Sonntag, 5. Februar 2023

Deutschindianerin

The Writing


Bei seinen kurzen Aufenthalten in Amerika kommt es nicht zur Begegnung mit der sogenannten indigenen Bevölkerung, vulgo Indianer, und auch nicht zu einer literarische Begegnung mit der beeindruckenden Deutschindianerin Louise Erdrich, umso imponierender ist Erdrichs posthume Würdigung des deutschen Autors. Sie ist die Tochter eines deutschstämmigen Vaters und einer Mutter vom Stamm der Ojibwa oder, in der Eigenbezeichnung des Stamms, Anishinaabeg.
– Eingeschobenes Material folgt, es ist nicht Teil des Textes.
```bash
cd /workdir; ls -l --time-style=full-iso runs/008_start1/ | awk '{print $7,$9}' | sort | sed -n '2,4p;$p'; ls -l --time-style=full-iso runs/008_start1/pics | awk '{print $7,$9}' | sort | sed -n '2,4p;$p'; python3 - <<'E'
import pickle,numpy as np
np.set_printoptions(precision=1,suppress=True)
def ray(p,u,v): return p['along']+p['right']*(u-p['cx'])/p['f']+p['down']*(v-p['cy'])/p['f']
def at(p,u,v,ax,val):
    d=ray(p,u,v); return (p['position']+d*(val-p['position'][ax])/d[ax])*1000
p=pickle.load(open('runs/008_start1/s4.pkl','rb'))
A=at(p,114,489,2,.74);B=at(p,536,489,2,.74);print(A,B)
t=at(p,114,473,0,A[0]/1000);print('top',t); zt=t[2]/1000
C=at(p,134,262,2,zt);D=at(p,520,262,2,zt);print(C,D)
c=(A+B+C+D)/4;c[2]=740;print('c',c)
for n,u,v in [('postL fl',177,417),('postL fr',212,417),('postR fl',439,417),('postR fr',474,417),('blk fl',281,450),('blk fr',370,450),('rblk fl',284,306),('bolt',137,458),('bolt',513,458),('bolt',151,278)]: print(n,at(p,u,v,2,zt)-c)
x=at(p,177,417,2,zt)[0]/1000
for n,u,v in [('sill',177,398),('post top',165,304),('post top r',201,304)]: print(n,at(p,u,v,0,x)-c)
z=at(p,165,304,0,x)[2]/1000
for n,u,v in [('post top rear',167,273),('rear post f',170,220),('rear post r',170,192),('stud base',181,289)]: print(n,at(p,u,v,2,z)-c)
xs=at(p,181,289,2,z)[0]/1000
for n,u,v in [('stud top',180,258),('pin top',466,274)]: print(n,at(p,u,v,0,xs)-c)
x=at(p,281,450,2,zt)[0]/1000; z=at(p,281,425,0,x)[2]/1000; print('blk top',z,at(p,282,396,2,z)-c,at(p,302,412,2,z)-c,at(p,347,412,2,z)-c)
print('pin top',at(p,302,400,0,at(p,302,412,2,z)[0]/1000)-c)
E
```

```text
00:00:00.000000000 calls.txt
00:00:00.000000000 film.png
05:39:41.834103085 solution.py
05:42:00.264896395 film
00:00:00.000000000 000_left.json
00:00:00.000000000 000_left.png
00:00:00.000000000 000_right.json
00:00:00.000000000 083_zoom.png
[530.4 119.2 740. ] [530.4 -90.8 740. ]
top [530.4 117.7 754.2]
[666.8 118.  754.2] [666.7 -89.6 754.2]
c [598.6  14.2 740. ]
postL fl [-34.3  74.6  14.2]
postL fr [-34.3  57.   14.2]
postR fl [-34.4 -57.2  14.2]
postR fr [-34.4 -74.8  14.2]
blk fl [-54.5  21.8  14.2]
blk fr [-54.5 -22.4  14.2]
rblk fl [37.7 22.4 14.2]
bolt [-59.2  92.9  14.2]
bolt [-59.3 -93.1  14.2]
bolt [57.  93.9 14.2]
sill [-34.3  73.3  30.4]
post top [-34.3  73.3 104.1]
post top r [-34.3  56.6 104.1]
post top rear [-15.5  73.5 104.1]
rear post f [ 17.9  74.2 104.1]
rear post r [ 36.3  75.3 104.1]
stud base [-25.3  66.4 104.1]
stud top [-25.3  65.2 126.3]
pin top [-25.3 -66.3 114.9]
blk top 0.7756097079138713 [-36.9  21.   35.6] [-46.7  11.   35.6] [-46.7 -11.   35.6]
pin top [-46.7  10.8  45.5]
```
Fast mehr noch als dem Schreiben ist Erdrich, wie sie sagt, dem Lesen verbunden, nie können genug Bücher um sie sein, für eine längere Reise durch das Ojibwa Territorium, von ihr erzählt und festgehalten unter dem Titel Books & Islands, hat sie vorsorglich umfänglich Lektüre mitgenommen, an erster Stelle und als erstes zu lesen das mit Austerlitz betitelte Buch des deutschen Autors. Bei der Übernachtung in einem Motel beginnt sie mit der Lektüre: I finish half a page, then read it over again, then read the next half of the page and then the entire page, twice. Not many books can be read with such intimacy, nor are many so beautiful composed that the writing alone brings comfort. Offenbar war die Leserin zunächst sprachlos. Erdrich zählt damit zur nicht allzu großen Gruppe der perfekten Sebaldleser, die das Writing hingerissen inhalieren und die Inhalte nachordnen, wenn nicht, wie in Sebalds Erstling, den Schwindel.Gefühlen, so weit wie möglich verschwinden lassen. Daß Erdrichs eigene Prosa mit ihren knappen und immer überraschenden, unerwarteten Sätzen, einen ganz anderen, man möchte sagen entgegengesetzten Klang hat, mindert nicht ihre Begeisterung.